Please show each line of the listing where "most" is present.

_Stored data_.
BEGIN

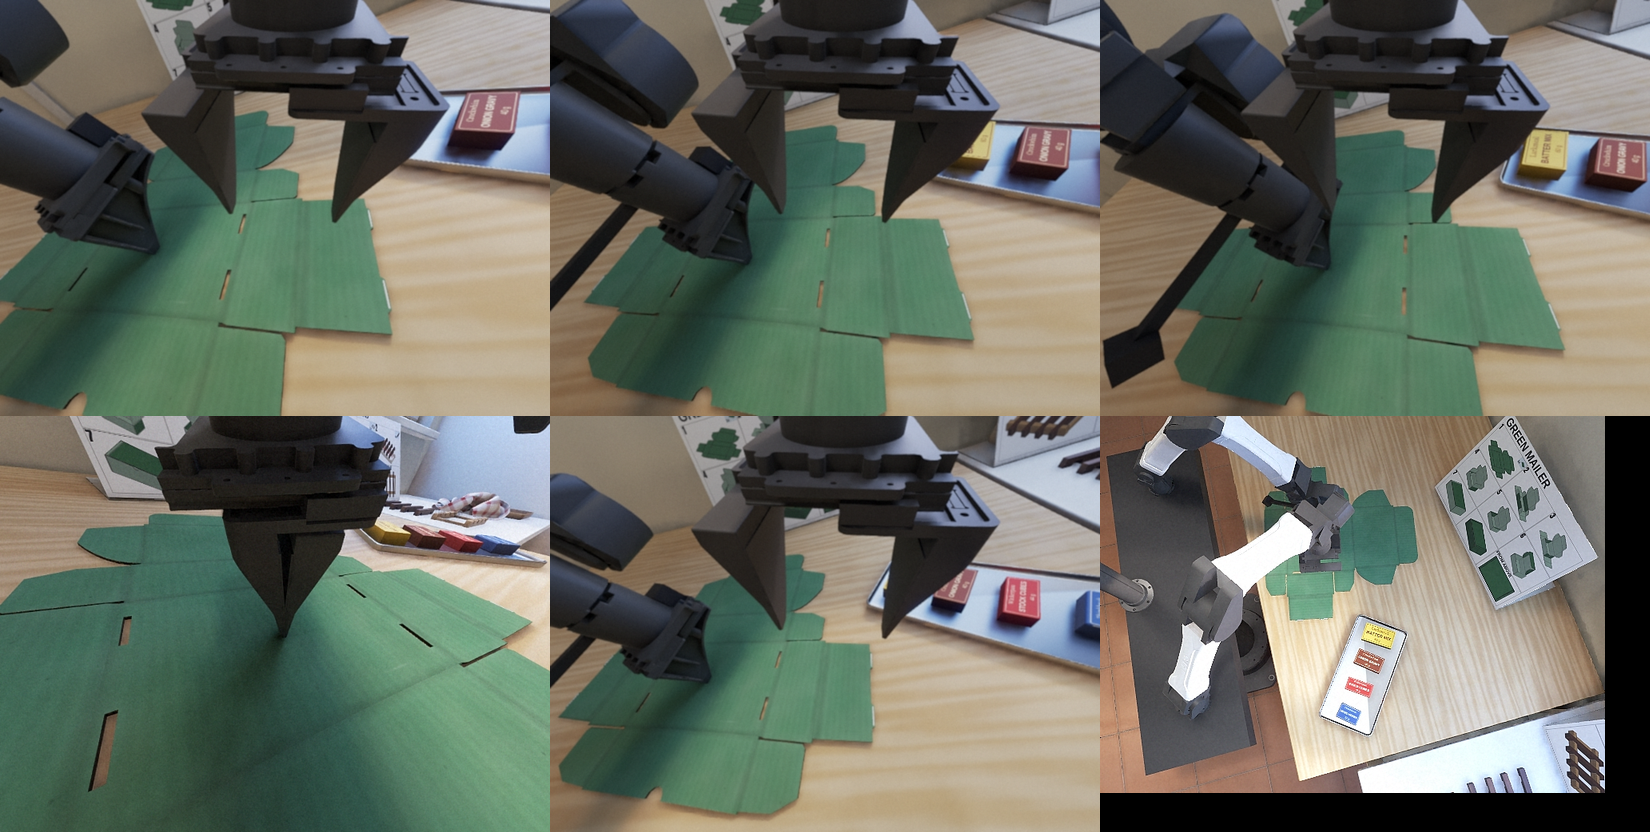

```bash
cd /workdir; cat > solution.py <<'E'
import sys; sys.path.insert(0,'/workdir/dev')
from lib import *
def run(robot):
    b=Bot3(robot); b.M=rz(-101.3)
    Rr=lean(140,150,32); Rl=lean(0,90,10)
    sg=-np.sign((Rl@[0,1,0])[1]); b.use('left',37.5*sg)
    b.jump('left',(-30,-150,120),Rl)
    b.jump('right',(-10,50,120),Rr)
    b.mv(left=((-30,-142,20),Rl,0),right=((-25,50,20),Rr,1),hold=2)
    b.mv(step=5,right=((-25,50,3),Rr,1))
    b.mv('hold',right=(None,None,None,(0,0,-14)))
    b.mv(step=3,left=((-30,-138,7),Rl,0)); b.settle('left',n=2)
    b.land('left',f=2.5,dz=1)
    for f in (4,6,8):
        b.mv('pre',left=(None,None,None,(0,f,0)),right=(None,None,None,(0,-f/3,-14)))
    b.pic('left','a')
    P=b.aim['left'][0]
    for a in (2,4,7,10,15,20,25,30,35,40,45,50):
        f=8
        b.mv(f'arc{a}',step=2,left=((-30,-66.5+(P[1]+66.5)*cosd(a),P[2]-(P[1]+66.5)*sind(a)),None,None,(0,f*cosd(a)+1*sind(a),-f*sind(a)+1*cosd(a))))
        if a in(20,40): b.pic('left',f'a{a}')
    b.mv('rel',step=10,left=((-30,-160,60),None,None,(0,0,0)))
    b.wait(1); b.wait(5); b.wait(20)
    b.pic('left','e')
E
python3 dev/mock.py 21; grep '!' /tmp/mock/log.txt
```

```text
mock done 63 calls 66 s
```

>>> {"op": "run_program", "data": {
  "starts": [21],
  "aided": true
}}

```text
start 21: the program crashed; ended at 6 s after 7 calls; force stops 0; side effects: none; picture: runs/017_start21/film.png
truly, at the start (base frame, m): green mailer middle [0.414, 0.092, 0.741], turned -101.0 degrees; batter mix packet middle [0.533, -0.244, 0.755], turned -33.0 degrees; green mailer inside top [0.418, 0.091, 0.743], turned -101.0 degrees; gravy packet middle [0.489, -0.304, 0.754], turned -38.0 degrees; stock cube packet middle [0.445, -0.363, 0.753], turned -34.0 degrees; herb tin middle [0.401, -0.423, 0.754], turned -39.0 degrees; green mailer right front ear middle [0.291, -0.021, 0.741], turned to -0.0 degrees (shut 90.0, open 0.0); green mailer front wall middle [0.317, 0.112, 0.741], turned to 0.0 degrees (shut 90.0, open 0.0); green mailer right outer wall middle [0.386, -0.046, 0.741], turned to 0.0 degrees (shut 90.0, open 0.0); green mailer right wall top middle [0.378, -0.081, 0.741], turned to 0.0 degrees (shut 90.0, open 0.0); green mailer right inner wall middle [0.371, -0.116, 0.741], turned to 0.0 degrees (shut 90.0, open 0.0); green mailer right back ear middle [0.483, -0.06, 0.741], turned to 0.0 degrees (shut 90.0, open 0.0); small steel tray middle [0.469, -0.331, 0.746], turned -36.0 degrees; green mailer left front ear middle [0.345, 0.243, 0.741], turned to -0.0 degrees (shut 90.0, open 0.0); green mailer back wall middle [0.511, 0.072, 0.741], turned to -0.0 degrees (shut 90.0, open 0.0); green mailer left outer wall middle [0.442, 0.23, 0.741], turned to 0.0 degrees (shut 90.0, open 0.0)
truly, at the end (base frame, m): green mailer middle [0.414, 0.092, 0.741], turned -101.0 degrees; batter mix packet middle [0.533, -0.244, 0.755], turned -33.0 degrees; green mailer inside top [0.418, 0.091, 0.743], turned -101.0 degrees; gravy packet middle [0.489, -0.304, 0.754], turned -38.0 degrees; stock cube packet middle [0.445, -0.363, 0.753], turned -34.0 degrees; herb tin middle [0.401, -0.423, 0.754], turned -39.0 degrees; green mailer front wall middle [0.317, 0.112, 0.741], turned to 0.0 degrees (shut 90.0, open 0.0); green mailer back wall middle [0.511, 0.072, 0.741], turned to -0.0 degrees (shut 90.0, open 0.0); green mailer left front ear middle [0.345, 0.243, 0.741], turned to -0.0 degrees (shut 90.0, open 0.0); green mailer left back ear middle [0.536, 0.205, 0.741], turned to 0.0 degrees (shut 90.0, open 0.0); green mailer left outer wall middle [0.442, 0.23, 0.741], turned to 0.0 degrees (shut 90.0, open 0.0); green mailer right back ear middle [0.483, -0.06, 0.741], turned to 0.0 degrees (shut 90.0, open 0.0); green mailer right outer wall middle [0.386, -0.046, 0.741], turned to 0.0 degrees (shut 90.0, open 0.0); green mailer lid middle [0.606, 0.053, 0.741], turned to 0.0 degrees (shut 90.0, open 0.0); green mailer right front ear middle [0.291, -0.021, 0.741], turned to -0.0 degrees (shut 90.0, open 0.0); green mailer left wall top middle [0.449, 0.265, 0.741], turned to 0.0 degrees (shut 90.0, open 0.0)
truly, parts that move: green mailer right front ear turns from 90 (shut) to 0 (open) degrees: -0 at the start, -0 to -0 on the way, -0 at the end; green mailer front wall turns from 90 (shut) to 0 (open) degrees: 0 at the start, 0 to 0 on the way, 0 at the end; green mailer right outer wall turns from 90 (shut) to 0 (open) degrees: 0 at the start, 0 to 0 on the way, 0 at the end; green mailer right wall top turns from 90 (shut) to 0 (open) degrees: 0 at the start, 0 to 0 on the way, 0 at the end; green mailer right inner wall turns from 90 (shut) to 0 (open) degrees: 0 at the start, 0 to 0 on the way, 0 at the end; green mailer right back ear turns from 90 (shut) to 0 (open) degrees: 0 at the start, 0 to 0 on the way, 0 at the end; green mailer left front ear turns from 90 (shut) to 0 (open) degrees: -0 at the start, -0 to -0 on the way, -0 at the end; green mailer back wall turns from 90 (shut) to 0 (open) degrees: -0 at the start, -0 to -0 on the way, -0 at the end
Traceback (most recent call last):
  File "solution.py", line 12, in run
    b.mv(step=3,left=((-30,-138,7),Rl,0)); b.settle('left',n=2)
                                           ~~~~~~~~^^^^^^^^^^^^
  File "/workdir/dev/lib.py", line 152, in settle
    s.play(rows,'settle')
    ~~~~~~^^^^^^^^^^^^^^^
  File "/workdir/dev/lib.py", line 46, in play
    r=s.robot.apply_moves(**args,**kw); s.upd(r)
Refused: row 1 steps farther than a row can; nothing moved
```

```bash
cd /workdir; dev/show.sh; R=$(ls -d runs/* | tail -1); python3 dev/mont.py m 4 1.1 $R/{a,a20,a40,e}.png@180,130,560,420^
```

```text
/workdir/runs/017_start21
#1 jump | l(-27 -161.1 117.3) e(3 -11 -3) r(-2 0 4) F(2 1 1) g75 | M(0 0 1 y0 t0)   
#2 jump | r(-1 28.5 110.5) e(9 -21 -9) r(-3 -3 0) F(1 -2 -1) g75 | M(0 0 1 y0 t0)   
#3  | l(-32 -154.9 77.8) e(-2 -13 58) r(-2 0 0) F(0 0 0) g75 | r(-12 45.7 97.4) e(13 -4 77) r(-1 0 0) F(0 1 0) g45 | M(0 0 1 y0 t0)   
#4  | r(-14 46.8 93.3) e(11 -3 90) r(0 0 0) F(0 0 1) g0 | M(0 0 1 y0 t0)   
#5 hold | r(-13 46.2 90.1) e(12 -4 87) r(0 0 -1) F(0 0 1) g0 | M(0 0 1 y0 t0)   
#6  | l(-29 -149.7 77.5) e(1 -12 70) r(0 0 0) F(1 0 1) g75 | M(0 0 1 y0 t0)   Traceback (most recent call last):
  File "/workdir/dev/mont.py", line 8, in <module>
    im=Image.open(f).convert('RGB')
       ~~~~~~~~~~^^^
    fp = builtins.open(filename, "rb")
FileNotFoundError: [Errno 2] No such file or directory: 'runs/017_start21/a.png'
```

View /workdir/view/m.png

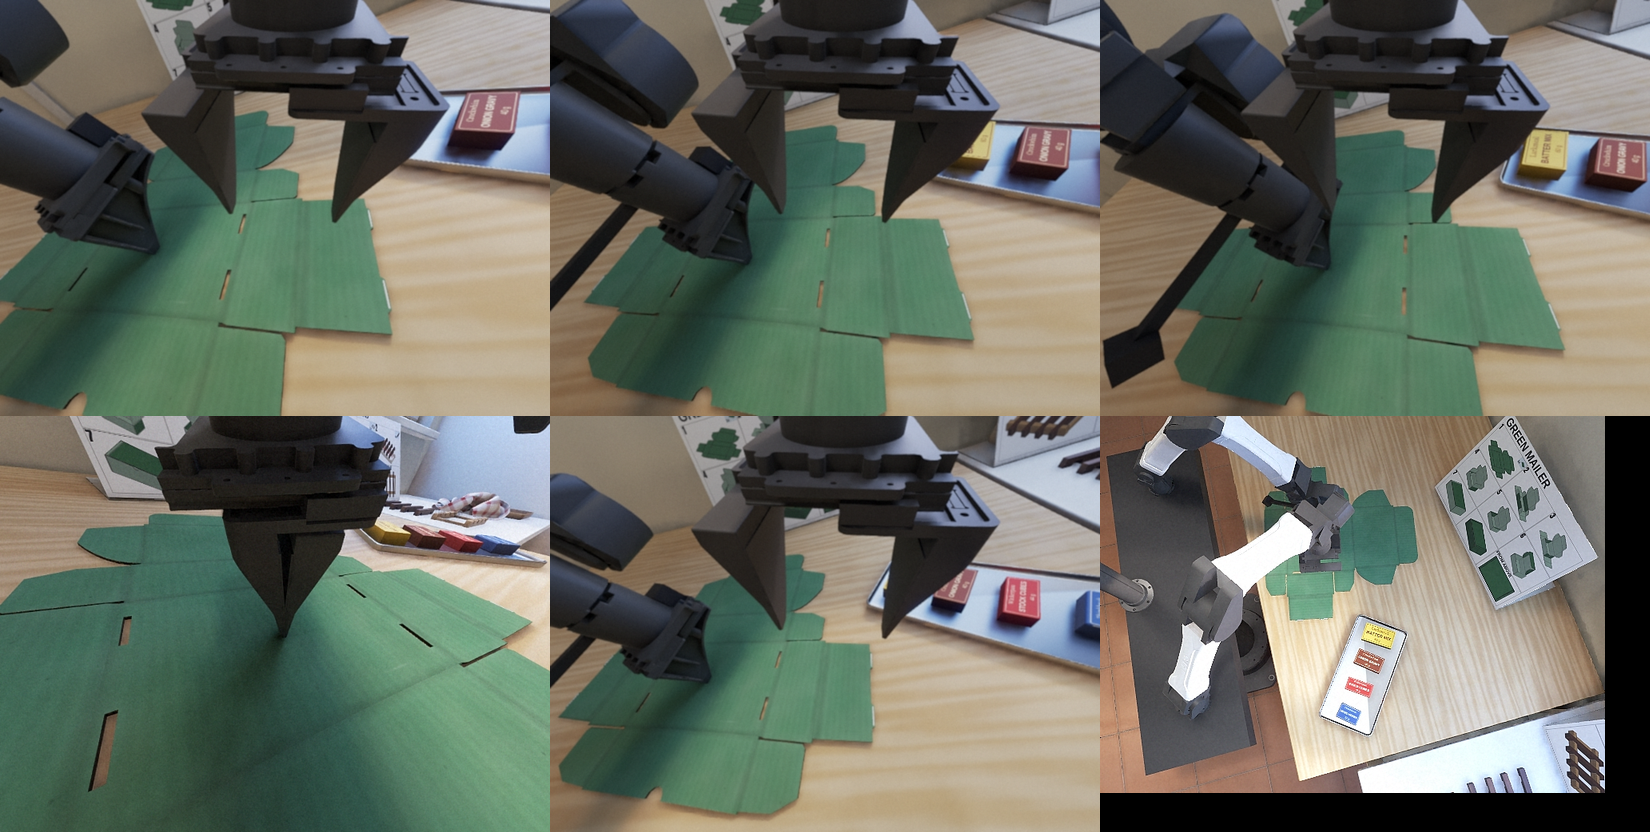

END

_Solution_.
Traceback (most recent call last):
#6  | l(-29 -149.7 77.5) e(1 -12 70) r(0 0 0) F(1 0 1) g75 | M(0 0 1 y0 t0)   Traceback (most recent call last):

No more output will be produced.